アーティファクトの除去手順に従って、最低 100 のスイープが受け入れられることを確認します。次に、目的のチャネルをプロットして、形態学的パターンを分類します。cVEPモルフォロジーが約100〜115ミリ秒のp1で大きな正のピークを特徴とし、続いて約140〜180ミリ秒のn1で負のピーク、約165〜240ミリ秒のp2で正のピークが続く場合、パターンAを選択します。、180〜240ミリ秒のp2a、230〜280ミリ秒のn1b、および260〜350ミリ秒のp2bは、パターンB.Toグループ平均を作成し、視覚観察された形態学的パターンに従って個々のデータセットを一緒に追加する。
新しくマージされたデータ・セット・ファイルに名前を付けて保存します。各視覚パラダイムを受動的に見た19歳から24歳までの5人の参加者のcVEP発症結果が得られる。時間的ジッター状態のないオブジェクトでは、2つの参加者がパターンAで提示し、3人はパターンBで提示され、3人は同様に、時間的ジッタ状態のオブジェクトでは、パターンAで提示された2つの被験者、およびパターンB.Itを持つ3つの要素が各オブジェクトの発症cVEPパターンの振幅と遅延に影響を与えることを観察することができる。
しかし、物体発症cVEPとは対照的に、各参加者のモーションオンセットcVEP形態学的パターンはジッタ状態全体で一貫していた。
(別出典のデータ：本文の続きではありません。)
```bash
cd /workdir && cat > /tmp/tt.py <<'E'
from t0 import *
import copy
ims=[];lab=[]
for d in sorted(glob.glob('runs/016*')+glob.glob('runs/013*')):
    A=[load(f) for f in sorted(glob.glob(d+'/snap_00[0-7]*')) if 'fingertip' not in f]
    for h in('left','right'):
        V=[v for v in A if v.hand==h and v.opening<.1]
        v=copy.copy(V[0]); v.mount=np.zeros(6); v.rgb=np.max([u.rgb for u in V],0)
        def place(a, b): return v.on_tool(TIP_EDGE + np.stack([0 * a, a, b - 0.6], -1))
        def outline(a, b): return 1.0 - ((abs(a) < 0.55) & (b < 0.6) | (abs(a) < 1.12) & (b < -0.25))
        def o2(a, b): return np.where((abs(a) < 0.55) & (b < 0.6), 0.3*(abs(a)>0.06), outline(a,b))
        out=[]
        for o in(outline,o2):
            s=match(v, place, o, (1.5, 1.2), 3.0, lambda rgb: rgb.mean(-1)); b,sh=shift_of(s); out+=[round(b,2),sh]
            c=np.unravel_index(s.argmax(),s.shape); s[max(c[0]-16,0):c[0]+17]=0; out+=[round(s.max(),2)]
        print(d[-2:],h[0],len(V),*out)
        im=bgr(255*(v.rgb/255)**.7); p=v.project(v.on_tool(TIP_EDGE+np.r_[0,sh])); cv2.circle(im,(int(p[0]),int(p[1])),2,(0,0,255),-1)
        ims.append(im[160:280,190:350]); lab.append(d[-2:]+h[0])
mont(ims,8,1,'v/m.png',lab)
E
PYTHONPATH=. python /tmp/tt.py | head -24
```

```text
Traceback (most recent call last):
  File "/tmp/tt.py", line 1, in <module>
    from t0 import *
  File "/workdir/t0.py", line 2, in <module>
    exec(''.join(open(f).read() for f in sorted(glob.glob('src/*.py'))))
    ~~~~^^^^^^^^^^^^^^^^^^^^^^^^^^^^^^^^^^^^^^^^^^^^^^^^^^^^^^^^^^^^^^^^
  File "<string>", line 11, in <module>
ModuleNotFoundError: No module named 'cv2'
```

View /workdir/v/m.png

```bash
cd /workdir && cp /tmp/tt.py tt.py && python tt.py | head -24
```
さらに、パターンBグループ平均は、一般に時間ジッタの有無にかかわらず、複数のピーク成分の明確な証拠を示さない。オブジェクトパラダイムと同様に、モーションパラダイムのジッタは、両方の形態パターンにおけるモーションオンセットcVEP特性に影響を与えるように見える。
cVEP形態の分類は現在行われない。しかし、形態学的パターンは、特定の視覚皮質プロセスを反映することができます。これらのパターンの検討は、行動に関連する根本的な神経生理学的機能を明確にすることができる。
脳電学(MEG)は、視覚誘発電位に関する無料の時間的情報を提供することができる。同時FMRI評価は、形態に関連する微分皮質ネットワーク活性化に関する高い空間分解能を提供することができる。電極が不適切に配置されたりインピーダンスが高い場合、データの解釈は困難であり、おそらく無意味です。
ネットを消毒するときは、消毒剤に注意し、目に近づけないでください。適切に処分してください。